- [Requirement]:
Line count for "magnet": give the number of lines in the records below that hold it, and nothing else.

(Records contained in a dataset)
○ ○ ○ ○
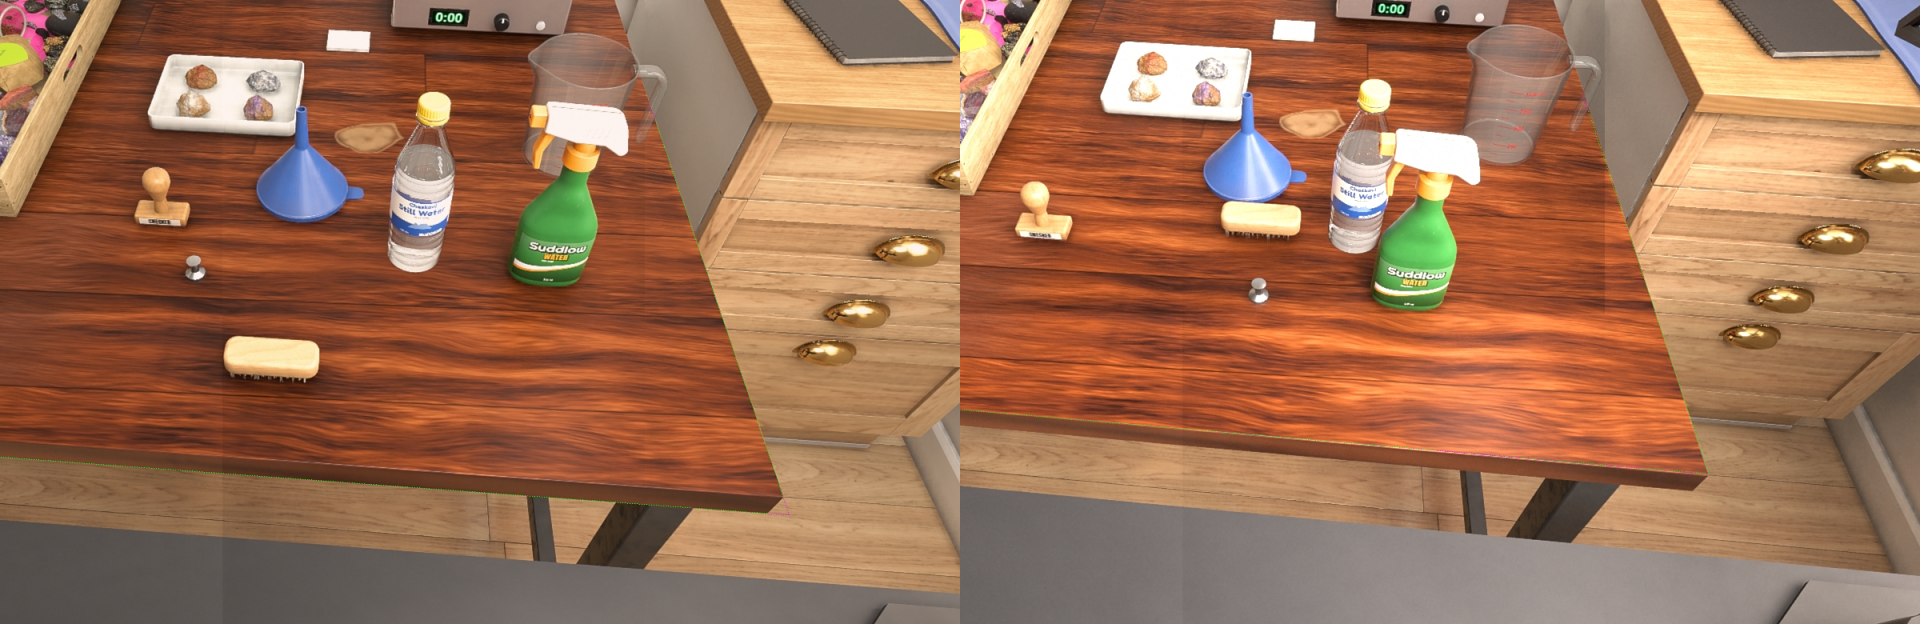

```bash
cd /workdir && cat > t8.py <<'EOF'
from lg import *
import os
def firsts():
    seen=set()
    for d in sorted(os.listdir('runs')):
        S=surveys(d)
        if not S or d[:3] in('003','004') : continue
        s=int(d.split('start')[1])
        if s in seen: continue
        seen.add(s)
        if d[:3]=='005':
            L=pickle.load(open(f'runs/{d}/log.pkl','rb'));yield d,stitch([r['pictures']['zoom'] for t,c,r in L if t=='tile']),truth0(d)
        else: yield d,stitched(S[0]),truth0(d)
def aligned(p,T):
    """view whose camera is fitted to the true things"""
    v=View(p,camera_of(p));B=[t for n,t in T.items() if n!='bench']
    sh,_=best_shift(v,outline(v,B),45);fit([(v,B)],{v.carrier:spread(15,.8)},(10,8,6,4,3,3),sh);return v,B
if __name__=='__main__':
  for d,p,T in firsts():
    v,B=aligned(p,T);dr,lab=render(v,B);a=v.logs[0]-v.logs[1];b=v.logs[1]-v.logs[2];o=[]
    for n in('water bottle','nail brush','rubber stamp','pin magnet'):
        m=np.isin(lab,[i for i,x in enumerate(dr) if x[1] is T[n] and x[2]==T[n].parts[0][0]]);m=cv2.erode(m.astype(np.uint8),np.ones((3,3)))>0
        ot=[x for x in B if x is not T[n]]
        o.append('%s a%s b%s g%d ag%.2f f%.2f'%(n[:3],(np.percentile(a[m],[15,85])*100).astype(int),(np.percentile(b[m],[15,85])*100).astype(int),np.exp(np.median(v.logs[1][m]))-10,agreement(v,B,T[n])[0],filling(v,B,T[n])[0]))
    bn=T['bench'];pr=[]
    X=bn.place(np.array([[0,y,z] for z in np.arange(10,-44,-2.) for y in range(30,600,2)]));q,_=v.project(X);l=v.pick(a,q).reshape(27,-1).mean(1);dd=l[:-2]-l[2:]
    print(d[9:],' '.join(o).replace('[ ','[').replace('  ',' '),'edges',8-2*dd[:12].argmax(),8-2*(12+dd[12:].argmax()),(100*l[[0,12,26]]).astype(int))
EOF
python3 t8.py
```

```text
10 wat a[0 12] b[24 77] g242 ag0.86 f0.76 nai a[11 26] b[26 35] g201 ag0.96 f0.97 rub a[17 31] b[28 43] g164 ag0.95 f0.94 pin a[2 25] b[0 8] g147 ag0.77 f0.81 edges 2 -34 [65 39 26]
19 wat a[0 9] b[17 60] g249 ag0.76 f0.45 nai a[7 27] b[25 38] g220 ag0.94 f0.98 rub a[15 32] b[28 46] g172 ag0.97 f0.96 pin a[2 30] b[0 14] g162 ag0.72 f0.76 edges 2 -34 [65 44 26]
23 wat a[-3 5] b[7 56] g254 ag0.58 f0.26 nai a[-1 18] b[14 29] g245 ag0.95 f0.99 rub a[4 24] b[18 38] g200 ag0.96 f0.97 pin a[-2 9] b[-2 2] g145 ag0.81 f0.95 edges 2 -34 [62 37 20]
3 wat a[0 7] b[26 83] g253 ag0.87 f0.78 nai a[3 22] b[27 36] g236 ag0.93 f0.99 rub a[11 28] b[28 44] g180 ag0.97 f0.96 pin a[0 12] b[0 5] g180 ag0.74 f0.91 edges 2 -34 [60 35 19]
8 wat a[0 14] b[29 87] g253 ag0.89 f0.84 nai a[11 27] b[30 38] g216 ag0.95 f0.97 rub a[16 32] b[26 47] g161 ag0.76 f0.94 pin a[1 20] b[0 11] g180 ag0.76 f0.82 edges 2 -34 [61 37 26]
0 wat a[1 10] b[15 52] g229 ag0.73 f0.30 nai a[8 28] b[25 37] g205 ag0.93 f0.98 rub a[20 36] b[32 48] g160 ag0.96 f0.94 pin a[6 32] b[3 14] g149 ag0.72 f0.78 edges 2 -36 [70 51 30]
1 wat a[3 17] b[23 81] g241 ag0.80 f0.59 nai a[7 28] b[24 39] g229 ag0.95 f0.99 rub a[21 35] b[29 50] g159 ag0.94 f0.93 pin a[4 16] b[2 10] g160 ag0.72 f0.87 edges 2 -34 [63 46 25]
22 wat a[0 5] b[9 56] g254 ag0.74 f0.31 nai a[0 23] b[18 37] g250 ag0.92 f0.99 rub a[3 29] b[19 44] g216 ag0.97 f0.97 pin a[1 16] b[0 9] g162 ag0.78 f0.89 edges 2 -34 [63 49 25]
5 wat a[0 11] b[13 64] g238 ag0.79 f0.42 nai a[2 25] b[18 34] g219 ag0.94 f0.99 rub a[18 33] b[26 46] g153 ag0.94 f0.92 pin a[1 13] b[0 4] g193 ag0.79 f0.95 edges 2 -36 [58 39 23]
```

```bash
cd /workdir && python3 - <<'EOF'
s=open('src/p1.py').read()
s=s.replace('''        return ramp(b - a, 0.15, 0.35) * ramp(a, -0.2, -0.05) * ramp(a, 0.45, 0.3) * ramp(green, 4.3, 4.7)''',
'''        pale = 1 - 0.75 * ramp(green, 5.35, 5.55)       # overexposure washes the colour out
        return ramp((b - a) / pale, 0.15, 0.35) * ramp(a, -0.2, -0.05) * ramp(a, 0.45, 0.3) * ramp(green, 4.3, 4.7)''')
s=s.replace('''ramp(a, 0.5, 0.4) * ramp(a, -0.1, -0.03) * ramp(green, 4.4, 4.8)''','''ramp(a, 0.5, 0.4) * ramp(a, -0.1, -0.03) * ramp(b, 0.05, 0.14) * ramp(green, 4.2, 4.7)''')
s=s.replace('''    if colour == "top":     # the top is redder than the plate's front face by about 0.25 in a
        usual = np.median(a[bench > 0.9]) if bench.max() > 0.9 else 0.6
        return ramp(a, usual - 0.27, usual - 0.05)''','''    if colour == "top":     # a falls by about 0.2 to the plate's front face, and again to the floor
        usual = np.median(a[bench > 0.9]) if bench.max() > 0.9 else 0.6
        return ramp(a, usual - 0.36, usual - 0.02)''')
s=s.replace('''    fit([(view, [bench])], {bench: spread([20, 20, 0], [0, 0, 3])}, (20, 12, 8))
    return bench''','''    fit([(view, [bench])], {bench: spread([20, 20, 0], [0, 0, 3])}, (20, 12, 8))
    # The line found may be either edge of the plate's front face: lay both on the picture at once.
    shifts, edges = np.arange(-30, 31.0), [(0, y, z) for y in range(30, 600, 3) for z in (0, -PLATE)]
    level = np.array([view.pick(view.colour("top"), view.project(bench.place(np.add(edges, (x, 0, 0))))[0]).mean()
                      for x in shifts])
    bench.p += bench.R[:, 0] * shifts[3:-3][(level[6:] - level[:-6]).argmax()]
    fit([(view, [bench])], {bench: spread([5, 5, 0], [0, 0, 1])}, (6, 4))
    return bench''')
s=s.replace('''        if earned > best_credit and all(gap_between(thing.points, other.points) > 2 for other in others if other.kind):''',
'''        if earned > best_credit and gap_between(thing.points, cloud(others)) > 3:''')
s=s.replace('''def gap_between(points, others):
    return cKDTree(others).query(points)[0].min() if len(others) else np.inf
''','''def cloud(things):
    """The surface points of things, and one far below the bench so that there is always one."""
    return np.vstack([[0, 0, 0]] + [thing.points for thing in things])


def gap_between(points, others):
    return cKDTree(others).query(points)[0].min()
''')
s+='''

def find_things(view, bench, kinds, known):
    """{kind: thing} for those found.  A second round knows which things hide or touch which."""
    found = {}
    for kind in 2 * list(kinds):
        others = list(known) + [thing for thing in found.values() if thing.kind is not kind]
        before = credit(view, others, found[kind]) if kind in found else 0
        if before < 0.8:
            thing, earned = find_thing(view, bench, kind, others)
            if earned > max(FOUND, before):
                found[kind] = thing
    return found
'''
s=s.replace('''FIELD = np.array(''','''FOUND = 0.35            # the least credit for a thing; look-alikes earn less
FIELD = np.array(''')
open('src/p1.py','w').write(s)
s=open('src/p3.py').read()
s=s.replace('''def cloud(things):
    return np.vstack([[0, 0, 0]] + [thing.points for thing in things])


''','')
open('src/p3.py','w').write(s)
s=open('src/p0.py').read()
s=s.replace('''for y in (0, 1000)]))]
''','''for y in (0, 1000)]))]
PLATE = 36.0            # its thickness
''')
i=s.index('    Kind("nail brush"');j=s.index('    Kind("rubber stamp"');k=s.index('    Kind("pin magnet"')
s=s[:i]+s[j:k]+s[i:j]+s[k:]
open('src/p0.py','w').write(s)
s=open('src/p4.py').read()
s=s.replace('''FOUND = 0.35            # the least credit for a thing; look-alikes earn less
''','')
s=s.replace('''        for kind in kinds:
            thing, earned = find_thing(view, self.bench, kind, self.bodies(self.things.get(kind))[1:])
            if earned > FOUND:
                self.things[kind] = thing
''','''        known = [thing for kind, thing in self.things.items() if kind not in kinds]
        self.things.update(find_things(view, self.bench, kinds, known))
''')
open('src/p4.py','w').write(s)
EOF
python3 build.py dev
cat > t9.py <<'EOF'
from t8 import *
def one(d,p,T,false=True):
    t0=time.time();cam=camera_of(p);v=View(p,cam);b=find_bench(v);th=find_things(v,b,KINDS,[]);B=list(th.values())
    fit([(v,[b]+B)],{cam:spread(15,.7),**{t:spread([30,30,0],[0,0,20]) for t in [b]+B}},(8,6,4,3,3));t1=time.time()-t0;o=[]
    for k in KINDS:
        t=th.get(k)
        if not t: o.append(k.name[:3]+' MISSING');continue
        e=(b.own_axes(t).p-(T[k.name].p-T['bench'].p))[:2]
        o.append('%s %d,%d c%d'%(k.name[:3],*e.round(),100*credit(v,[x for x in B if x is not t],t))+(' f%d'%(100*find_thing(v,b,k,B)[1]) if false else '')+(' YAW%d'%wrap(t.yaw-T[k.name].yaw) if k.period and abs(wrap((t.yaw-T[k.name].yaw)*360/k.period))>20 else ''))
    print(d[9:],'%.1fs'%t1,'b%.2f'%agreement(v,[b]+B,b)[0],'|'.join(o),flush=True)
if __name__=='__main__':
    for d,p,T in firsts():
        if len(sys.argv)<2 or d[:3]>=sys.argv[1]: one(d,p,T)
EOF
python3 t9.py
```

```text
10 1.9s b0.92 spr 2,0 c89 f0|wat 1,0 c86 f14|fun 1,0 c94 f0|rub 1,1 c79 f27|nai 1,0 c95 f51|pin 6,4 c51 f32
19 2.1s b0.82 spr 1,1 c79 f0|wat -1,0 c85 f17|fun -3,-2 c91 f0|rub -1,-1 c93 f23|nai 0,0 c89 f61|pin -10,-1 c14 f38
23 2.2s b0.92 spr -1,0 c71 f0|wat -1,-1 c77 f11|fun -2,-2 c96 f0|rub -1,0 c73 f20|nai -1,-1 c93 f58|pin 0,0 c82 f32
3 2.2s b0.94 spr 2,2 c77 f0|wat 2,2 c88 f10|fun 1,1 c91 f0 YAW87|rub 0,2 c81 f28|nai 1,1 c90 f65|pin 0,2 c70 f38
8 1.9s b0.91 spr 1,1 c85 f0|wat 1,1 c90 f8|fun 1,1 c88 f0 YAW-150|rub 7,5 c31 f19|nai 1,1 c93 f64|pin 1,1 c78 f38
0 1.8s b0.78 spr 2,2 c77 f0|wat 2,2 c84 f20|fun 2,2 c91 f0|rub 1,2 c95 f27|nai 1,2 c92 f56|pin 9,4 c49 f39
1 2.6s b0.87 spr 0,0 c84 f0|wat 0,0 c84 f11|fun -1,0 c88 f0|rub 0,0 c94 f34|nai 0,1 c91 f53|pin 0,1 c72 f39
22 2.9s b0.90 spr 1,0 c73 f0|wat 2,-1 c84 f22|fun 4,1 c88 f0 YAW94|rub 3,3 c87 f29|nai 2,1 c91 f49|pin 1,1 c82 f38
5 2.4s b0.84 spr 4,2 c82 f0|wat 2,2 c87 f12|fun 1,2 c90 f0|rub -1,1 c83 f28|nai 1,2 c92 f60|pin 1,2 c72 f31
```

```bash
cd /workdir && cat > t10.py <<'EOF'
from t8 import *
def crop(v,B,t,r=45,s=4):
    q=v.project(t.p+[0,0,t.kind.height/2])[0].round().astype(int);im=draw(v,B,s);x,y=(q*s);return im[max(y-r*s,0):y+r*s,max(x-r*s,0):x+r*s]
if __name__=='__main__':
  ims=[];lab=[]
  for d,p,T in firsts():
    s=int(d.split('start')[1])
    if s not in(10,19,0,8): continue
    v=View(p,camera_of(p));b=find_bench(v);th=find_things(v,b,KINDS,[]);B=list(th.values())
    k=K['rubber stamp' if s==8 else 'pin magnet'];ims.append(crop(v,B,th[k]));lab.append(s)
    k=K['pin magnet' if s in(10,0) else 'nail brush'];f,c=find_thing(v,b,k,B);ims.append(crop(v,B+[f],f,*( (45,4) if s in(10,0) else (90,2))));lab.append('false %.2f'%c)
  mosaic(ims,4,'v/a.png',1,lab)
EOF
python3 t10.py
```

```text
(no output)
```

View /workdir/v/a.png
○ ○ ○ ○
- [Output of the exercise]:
4